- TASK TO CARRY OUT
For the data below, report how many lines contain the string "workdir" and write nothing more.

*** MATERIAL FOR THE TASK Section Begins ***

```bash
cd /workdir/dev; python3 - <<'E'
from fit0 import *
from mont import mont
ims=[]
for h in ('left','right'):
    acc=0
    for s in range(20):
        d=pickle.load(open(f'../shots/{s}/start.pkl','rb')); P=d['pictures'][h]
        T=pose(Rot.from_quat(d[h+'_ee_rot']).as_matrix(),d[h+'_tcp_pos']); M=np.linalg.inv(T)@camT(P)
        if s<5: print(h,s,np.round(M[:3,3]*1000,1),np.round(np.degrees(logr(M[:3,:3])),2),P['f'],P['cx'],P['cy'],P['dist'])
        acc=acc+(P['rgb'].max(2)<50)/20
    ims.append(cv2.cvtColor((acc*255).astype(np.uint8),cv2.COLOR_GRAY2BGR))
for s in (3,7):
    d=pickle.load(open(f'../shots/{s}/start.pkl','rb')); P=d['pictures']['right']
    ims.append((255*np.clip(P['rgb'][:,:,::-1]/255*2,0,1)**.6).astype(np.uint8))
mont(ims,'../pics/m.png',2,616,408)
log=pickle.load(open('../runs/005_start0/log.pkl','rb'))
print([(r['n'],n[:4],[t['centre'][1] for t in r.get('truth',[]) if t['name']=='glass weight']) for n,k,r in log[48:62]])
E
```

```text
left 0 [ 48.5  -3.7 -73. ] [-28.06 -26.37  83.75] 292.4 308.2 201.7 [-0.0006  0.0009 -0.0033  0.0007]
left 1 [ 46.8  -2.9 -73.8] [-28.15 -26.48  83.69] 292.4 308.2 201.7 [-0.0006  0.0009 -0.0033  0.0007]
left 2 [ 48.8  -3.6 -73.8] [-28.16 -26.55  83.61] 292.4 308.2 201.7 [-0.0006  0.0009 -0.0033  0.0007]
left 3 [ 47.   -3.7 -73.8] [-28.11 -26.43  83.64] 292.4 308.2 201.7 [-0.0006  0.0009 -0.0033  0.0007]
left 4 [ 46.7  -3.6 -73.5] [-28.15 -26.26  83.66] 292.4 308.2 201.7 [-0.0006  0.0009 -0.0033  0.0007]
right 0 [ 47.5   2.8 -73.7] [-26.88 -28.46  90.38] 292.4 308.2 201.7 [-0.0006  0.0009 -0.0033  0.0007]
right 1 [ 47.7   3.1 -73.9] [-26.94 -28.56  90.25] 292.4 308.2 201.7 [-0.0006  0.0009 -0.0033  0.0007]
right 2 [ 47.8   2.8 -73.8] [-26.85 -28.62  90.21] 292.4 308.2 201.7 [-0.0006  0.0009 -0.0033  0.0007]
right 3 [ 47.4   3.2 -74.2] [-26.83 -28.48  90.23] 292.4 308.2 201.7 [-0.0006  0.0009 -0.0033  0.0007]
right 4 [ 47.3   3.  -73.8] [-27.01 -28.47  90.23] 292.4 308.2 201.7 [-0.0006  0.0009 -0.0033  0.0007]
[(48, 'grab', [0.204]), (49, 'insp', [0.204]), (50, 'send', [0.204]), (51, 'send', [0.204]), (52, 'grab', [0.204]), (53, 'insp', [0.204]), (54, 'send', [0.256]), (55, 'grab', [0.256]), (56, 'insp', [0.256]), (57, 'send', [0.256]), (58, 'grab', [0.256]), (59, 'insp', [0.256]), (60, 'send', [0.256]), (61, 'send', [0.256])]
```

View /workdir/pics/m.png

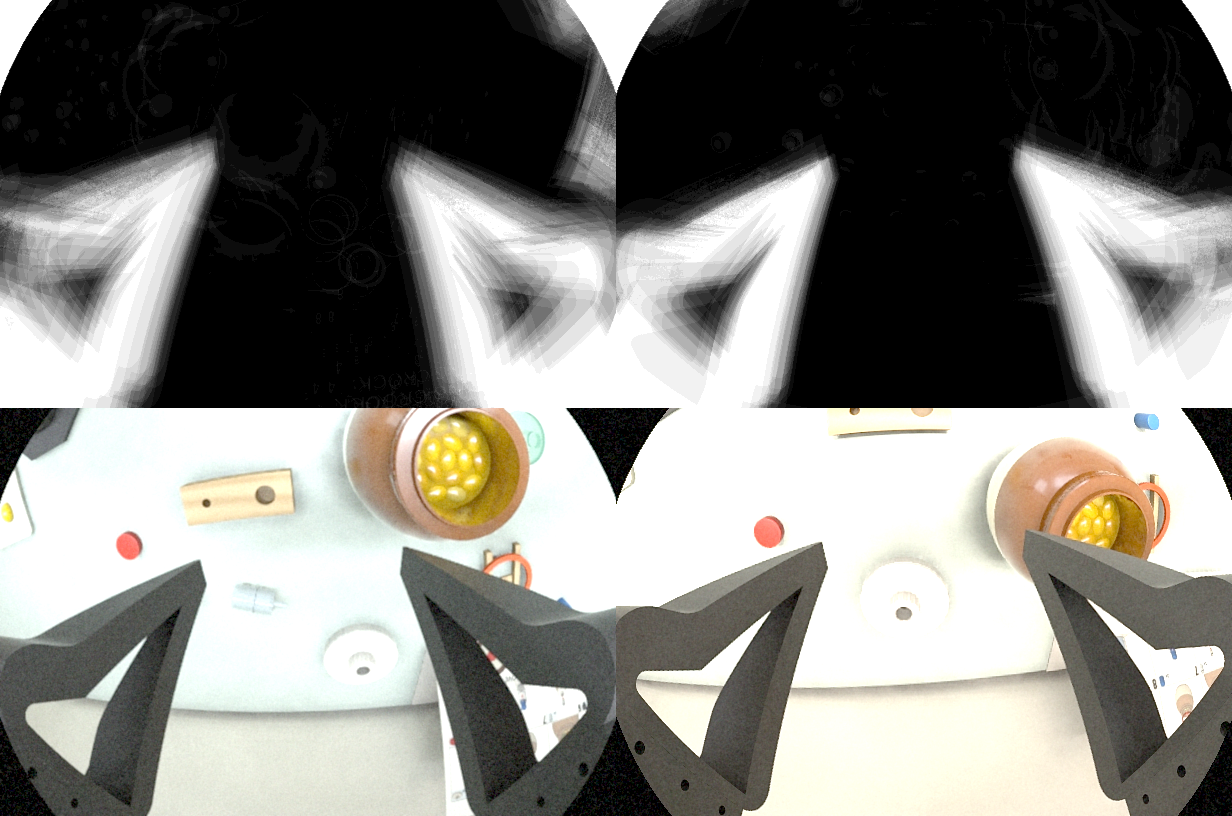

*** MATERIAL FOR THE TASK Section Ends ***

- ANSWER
2